Das kostet das Ganze

Wer sich für ein Abo entscheidet, muss einen Betrag von monatlich knapp sieben oder jährlich rund 70 Euro bezahlen. Im ersten Jahr bezahlen Nutzer allerdings einmalig nur 60 Euro, wenn sie noch bis zum heutigen 23. März vorbestellen. Auch eine kostenlose Probephase von sieben Tagen wird es geben. Dies gilt jedoch nicht für das Frühbucherangebot, bei dem die Testphase entfällt.

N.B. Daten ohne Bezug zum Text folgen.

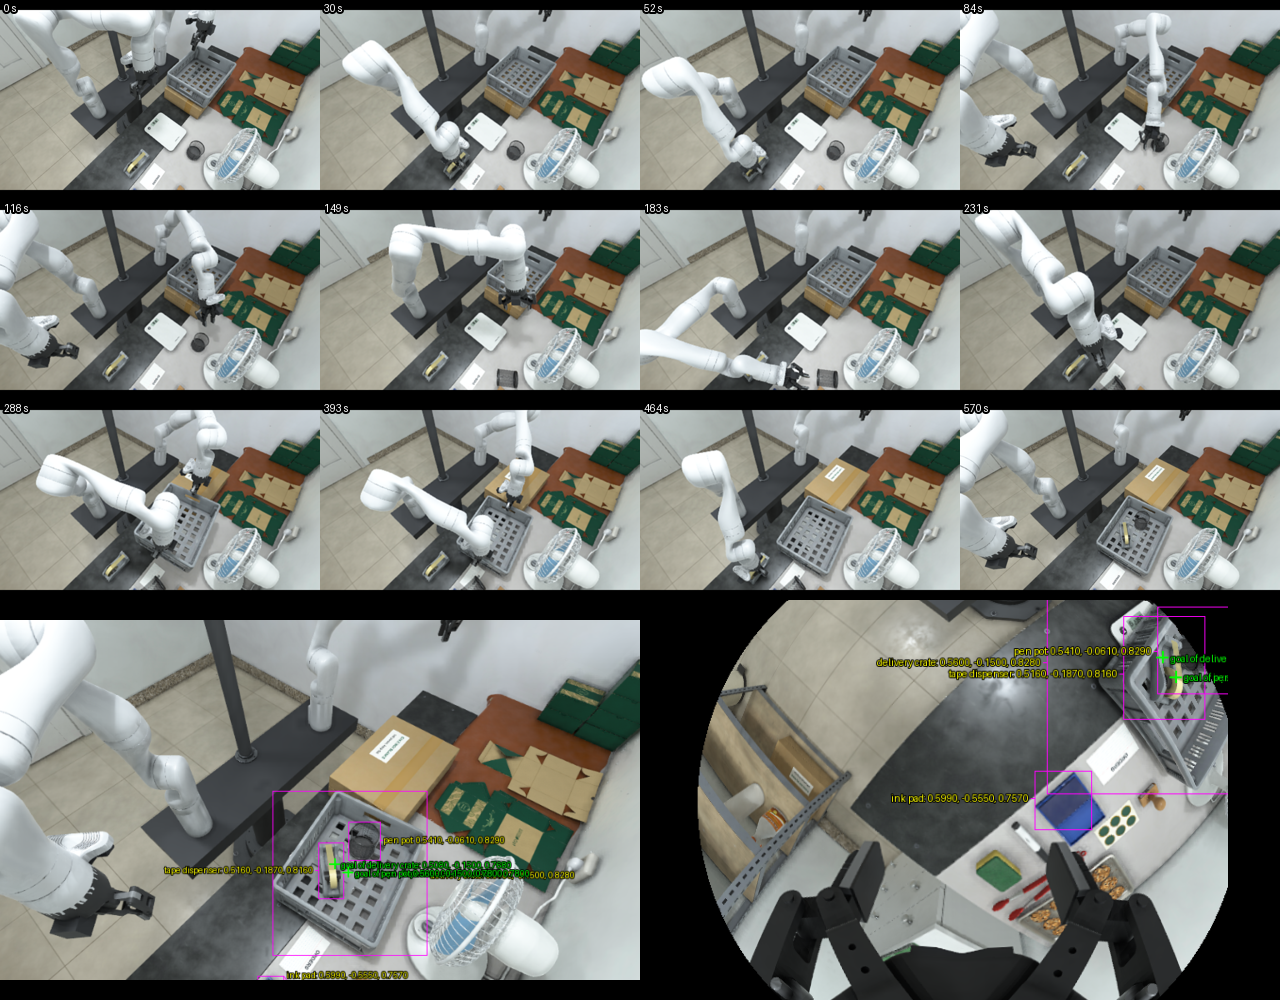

Deutsche Verbraucher haben übrigens Glück: Während in Frankreich der Starttermin auf Bitten der Regierung verschoben wird, bleibt es hier beim 24. März. Trotzdem müssen User angesichts der Corona-Krise Einschränkungen in Kauf nehmen. Vorerst wird es Disney+ nur mit reduzierter Bitrate geben, um das Netz zu entlasten. Dadurch leidet die Bildqualität etwas. Diesen Schritt sind Konkurrenten wie Amazon und Netflix bereits in den vergangenen Tagen gegangen.